Filmography

All films are made on 16mm. They are available for screening from Lux + Lightcone and also available on digital. See my Vimeo channel.
Please get in touch with me directly if you would like to screen any of my films. 

 

Not (a) part (2019)

Not (a) part was conceived in relation to both the rapid decline of flying insects and the high recurrence of animation, handmade or contact film that works with the subject and/or material of flying insects. Numerous dead bees found on walks were positioned directly onto negative film and contact printed. Occupying approximately 24 frames they run at a rate of 1 bee per second. The length of the film is determined by how many specimens are found over a specified period of time.

 

Small Things Moving in Unison (2018)

Thousands of tiny perforations made directly into 16mm black leader describe relational fields.

 

Agitations (2017)

The idea here was that the filmstrip has 2 surfaces that can be worn away through friction; one bore marks created by my own body as I performed a series of actions upon it, while the other surface became impressed with inscriptions of the ground.   I had in mind Max Ernst’s frottage pieces and was inspired by Surrealist aspects of chance.   Above all, I’m interested in how forms of tactility communicate themes of fragility. Camera-less practice necessitates holding film material and this handling suggests avenues for practice that for the last 10 years I’ve been exploring.

 

Primal (2016)

Primal is an abstract animation made directly onto the filmstrip. Through contact actions of rubbing and scraping, marks are made onto unprocessed fogged negative. Similarly the sounds are made through tactile processes of rubbing materials against the mic.

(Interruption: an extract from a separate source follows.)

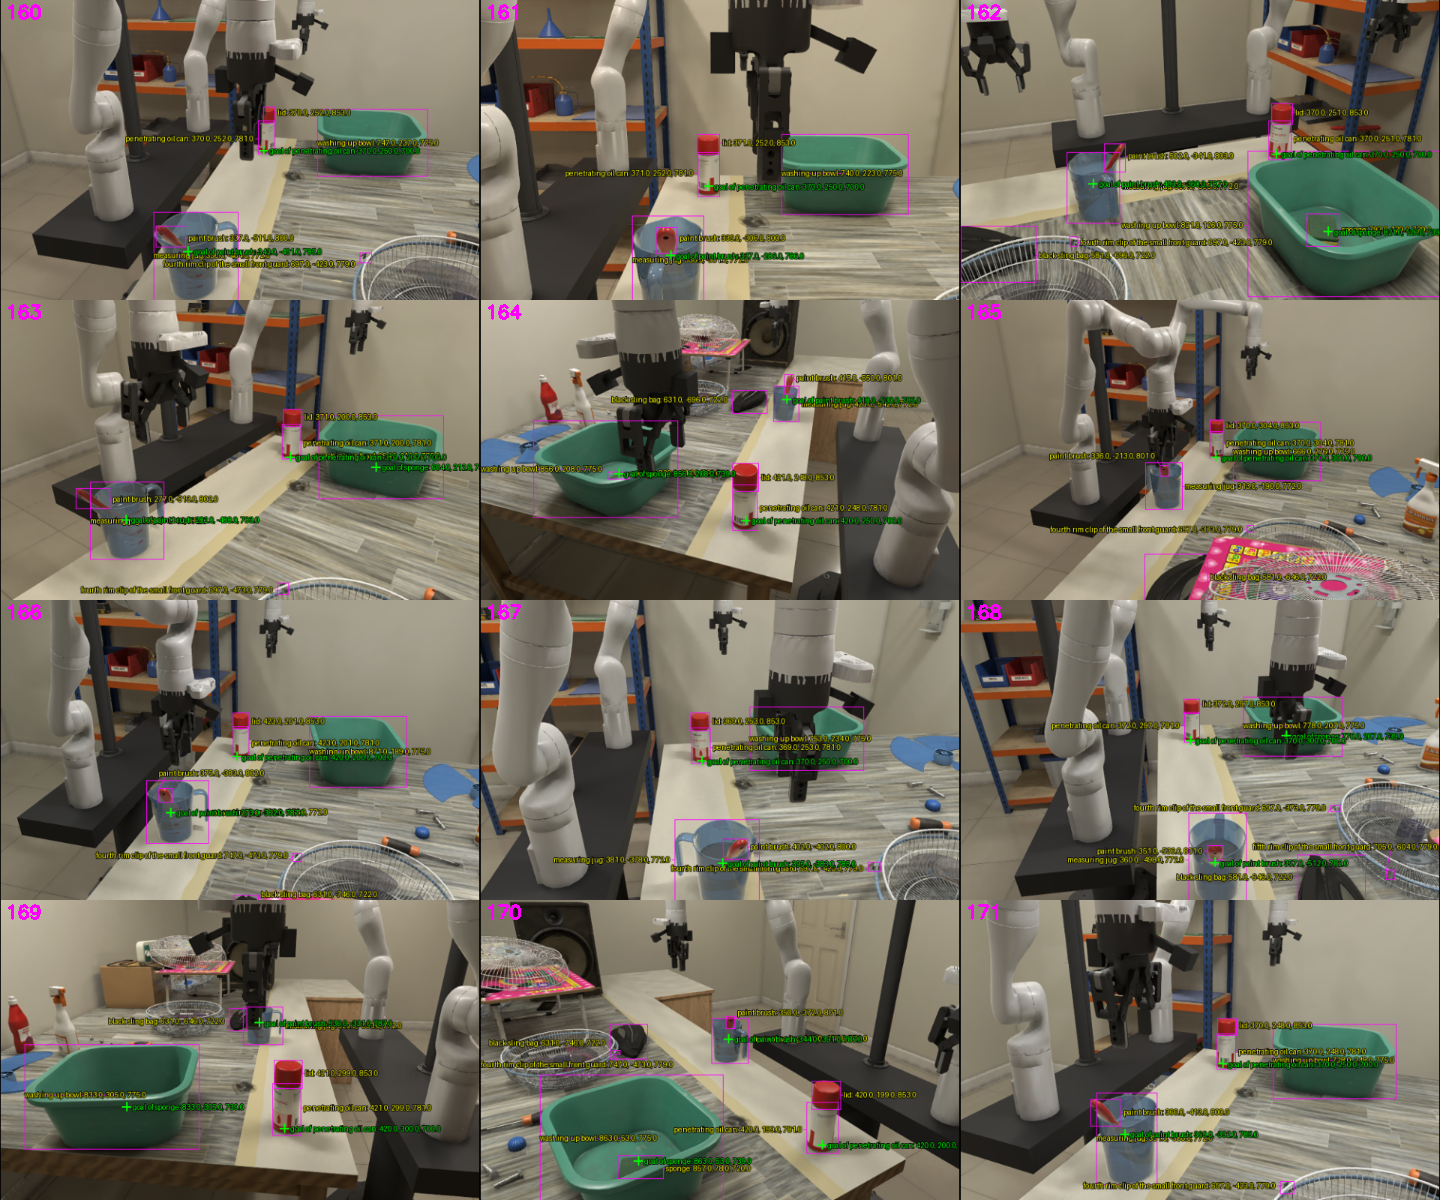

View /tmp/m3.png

The film is a meditation upon light, energy, matter and the animating principle.

 

33 Frames a Foot (2013)

In this piece I stamp my painted foot on the filmstrip, which, at 33 frames, falls short of the universal measure of 40 frames. The work is very much about how to disrupt the conventions of cinema by breaking the pre-existing measurements and divisions of film, but further I conceive it as a feminist gesture in the way that Carolee Schneemann does in her referring to her daubing of her own cum on film material as ‘feminising film’.

 

Noisy Licking, Dribbling & Spitting (2014)

 

Bicycle Tyre Track (2012)

This physical performance with film reassigns the bicycle into a camera. The idea developed in relation to methods deployed by former tutors of mine who made films and performances from ‘womens’ tools of the sewing machine and the pram to exploit the features these objects shared with the cinema apparatus. This piece continues my research into how to register the image on film without using a camera, and involves aim, balance and pressure. It draws attention to the fallible human body as it wavers from mechanic efficiency and regulation.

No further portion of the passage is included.